I’ll be the first to admit I’m pretty terrible at this. I’ve noticed a correlation, though, one that shouldn’t be surprising — when I exercise regularly, eat a healthful diet, and get enough rest, I’m more creative and happier. The quality of my work goes up, and I actually get more done in less time.

There seems to be a trend today, to wear busy-ness and lack of sleep as a badge of honor. Don’t fall into that trap. To reduce stress and be less busy:

  1. Find ways to be more productive in the time you have — here’s an article to start you out.
  2. Map out some “you” time every day. Every. Single. Day. Use it to exercise, get a massage, play with your dog, read something unrelated to your business, play an instrument, or something else that nourishes and revitalizes you.
  3. Take time for eating a healthy meal, away from your desk.
  4. Sleep well.

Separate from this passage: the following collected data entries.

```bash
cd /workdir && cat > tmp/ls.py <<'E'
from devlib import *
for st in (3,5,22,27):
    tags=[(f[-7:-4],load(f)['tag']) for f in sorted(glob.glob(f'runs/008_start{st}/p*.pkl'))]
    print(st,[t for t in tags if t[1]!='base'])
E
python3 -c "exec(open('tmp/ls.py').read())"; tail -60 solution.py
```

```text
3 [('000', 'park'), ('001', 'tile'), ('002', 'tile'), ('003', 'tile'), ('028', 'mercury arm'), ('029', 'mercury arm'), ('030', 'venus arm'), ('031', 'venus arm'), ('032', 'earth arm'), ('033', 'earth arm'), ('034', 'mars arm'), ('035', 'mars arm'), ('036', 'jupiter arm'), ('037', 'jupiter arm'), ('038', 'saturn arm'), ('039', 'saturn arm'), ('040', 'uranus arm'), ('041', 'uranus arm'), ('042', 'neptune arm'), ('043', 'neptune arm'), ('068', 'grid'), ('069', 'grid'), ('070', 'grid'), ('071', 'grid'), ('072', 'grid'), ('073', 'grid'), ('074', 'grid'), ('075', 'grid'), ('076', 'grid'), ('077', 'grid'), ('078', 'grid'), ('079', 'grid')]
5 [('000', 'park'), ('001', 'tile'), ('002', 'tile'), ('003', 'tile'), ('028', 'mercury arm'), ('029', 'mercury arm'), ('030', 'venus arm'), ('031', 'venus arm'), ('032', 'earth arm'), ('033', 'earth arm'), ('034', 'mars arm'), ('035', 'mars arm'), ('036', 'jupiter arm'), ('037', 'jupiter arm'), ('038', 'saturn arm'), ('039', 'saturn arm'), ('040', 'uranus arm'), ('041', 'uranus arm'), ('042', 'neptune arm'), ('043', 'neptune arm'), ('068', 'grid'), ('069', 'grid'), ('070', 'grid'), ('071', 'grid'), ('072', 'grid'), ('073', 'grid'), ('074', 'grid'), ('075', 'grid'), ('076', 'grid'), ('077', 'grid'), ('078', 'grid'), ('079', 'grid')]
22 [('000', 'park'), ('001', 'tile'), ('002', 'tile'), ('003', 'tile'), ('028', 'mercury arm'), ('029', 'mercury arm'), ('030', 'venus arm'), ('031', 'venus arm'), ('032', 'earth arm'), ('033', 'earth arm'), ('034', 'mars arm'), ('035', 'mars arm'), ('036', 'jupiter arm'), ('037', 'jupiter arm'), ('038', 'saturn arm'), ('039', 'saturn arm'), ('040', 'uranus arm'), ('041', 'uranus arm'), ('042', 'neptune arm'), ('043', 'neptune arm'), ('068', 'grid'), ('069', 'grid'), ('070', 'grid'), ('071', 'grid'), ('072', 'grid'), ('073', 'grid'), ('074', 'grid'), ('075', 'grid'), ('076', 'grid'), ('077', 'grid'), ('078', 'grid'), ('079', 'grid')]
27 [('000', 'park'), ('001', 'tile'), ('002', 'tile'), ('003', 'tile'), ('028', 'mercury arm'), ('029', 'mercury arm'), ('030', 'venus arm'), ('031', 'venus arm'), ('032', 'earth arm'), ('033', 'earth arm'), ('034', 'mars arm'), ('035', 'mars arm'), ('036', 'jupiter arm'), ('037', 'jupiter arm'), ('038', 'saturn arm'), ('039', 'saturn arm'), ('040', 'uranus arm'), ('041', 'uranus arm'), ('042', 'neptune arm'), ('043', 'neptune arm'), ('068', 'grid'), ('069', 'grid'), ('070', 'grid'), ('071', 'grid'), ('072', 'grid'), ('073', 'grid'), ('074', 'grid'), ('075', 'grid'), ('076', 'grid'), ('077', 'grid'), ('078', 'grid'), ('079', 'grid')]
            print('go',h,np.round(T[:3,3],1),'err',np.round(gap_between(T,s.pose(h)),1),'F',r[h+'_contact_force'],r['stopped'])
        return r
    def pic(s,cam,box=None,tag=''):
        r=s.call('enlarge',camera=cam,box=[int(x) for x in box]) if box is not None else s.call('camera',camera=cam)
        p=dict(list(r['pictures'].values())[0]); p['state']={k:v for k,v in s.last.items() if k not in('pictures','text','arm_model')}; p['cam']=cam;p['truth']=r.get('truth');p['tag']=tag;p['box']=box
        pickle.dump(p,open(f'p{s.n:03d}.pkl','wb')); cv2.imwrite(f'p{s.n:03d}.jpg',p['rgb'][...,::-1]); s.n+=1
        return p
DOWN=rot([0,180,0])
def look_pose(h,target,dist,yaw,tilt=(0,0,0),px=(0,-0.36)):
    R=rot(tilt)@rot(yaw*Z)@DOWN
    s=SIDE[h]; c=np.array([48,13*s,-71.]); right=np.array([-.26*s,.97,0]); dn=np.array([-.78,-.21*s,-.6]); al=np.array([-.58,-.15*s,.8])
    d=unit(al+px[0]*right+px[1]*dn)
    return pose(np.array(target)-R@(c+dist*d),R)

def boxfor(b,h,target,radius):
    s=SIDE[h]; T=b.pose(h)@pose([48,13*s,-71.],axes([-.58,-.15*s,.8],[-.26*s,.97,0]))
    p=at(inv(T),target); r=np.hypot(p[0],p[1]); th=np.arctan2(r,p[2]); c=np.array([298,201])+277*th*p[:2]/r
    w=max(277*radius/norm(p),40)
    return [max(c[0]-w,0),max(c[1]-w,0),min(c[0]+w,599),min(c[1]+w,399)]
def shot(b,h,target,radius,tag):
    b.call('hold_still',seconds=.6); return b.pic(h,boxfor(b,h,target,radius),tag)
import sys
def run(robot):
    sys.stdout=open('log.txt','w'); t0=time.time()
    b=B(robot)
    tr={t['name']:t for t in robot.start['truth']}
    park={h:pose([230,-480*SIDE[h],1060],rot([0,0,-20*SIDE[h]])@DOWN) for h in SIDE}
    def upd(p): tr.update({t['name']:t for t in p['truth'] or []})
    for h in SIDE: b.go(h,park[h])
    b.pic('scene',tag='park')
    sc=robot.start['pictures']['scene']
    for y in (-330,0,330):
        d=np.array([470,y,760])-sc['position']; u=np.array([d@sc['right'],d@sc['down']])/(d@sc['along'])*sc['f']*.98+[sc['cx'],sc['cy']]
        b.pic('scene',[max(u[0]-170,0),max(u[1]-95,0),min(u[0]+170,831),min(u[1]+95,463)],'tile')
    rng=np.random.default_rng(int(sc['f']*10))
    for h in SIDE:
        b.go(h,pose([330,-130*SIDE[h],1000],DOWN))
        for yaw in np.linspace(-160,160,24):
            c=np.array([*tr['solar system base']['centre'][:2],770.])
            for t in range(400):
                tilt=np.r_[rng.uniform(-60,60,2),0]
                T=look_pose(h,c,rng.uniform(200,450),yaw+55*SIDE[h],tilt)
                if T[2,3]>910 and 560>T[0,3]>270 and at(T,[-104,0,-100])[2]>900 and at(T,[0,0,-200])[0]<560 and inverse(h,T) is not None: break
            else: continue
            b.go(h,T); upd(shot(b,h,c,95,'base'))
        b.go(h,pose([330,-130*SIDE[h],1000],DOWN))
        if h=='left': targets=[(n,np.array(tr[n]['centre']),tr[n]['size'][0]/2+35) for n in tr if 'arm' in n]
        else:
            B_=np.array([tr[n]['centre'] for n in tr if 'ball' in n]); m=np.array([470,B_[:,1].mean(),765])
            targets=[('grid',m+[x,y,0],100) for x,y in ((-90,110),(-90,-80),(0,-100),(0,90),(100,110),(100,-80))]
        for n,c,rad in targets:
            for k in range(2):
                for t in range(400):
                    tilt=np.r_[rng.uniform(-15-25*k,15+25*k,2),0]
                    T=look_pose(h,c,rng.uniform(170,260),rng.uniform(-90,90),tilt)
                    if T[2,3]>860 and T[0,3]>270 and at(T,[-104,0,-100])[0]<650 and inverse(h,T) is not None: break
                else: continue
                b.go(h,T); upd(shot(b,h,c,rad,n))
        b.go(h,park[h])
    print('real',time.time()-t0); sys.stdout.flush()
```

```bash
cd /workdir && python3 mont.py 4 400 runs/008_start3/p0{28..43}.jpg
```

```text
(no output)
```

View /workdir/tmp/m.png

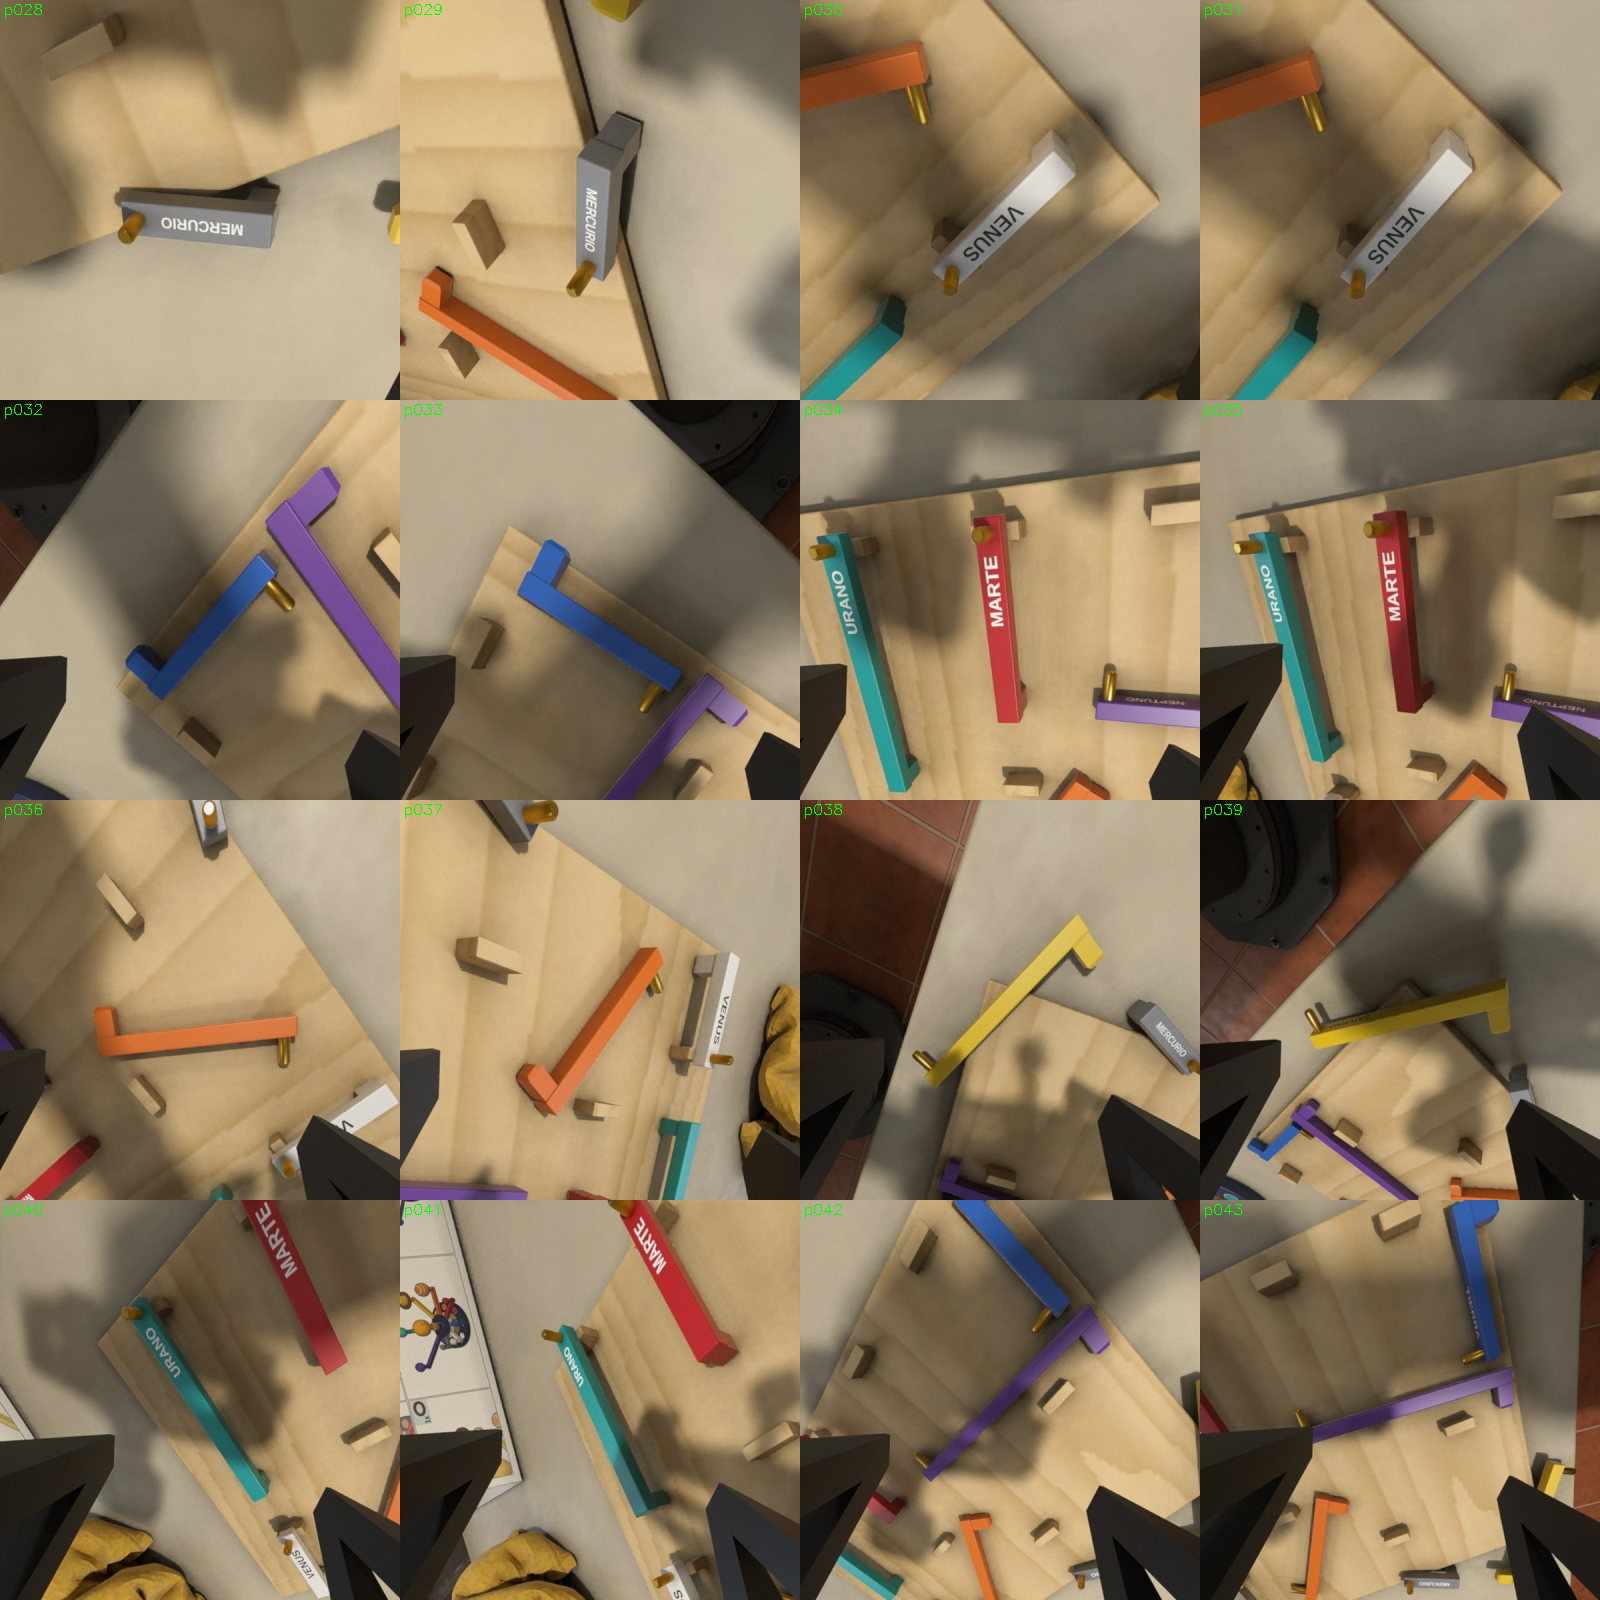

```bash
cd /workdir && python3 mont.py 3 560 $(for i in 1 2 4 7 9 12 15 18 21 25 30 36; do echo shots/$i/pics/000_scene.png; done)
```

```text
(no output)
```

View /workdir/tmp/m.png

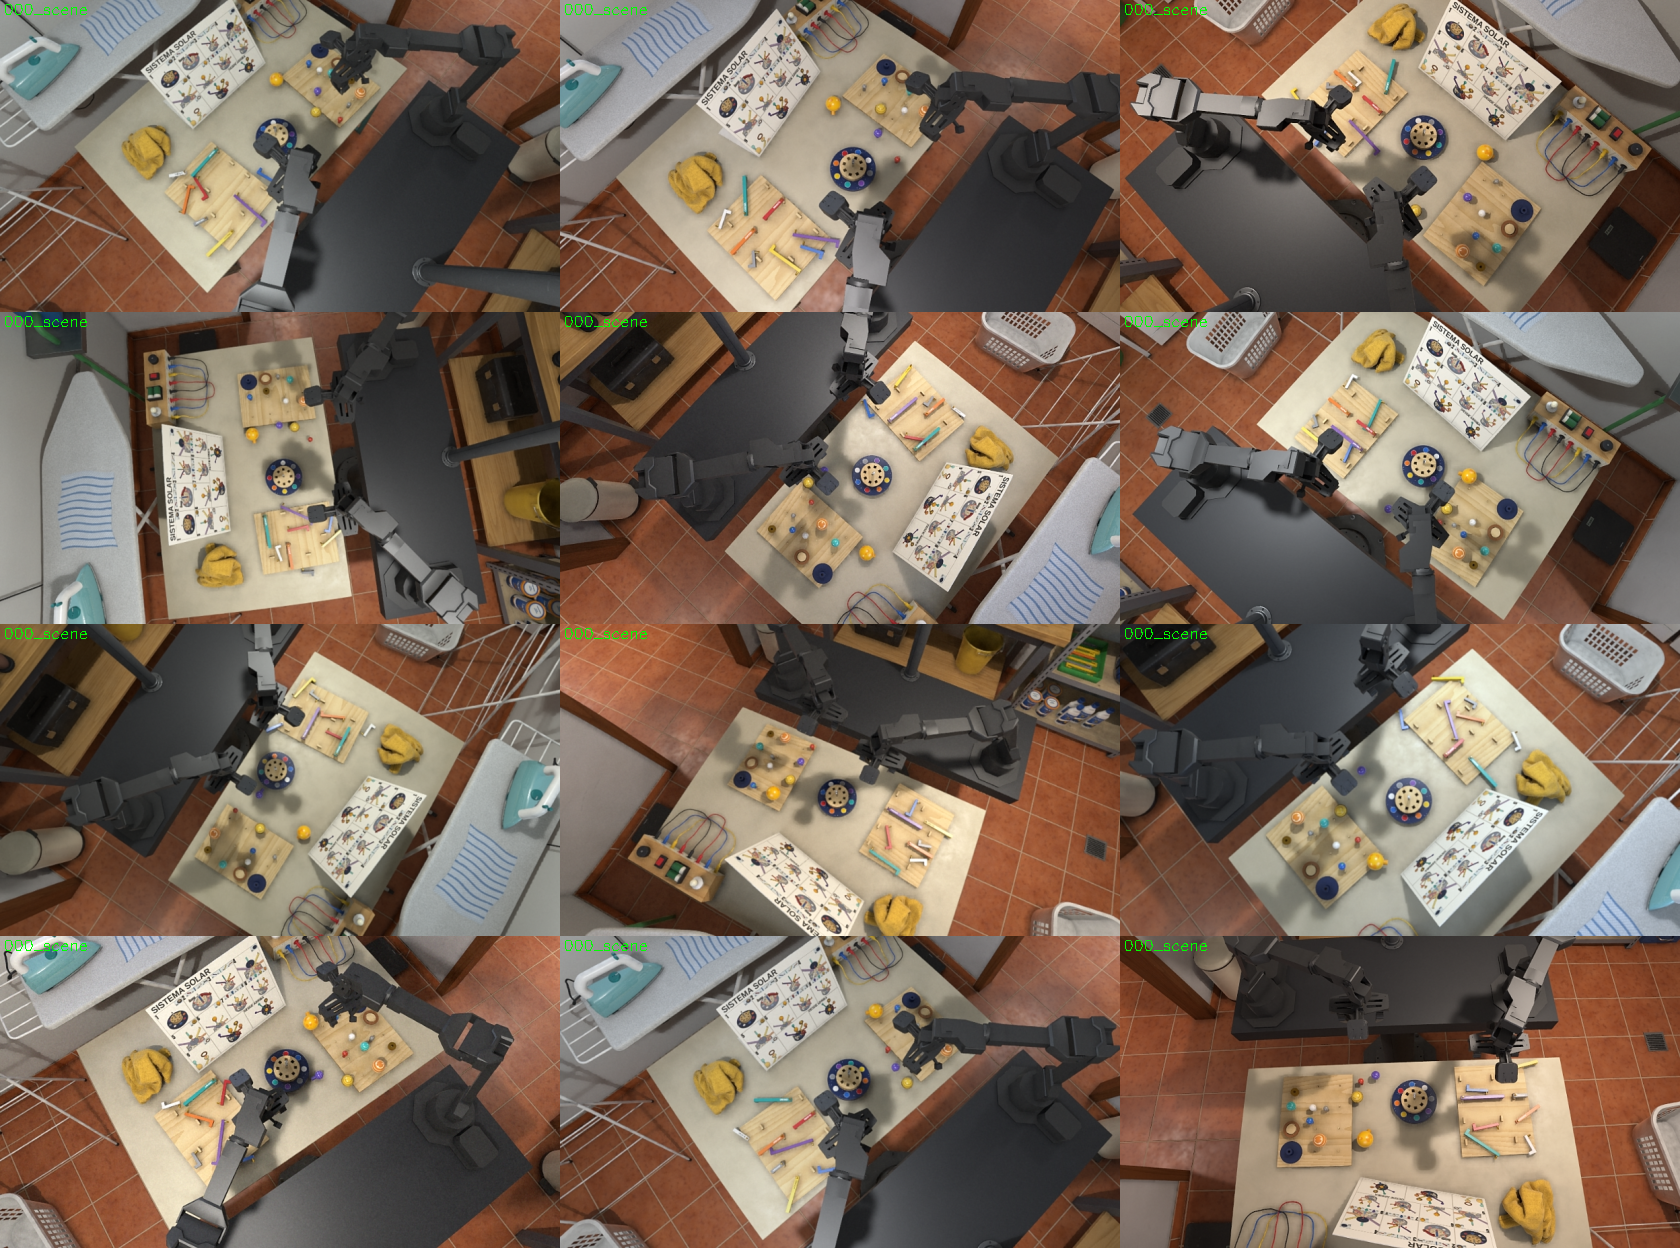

It starts at least an hour before bedtime when you remove your eyeballs from the screen — every screen. For an hour before bed, don’t watch TV or look at your computer, tablet or phone screen because they affect your brain in ways that discourage sleep, according to quite a few studies — here’s some advice from The Sleep Foundation. The one exception would be an e-ink device like the Kindle (not the Kindle Fire, which is essentially a tablet, but the plain-vanilla reader).

You’ll find that when you take better care of yourself, you’ll be more productive.

Plan Something New

After you’ve strategized how to make the most of what you already have, think about ways to move your business forward.

  • Offer a new product or service
  • Create a course
  • Expand your content into a new medium to get it in front of a new group of customers
  • Update your branding and marketing
  • Try a new type of social media campaign

The possibilities are endless, depending only on your knowledge of your market and your creativity.

I would send you a bouquet of newly sharpened pencils. . .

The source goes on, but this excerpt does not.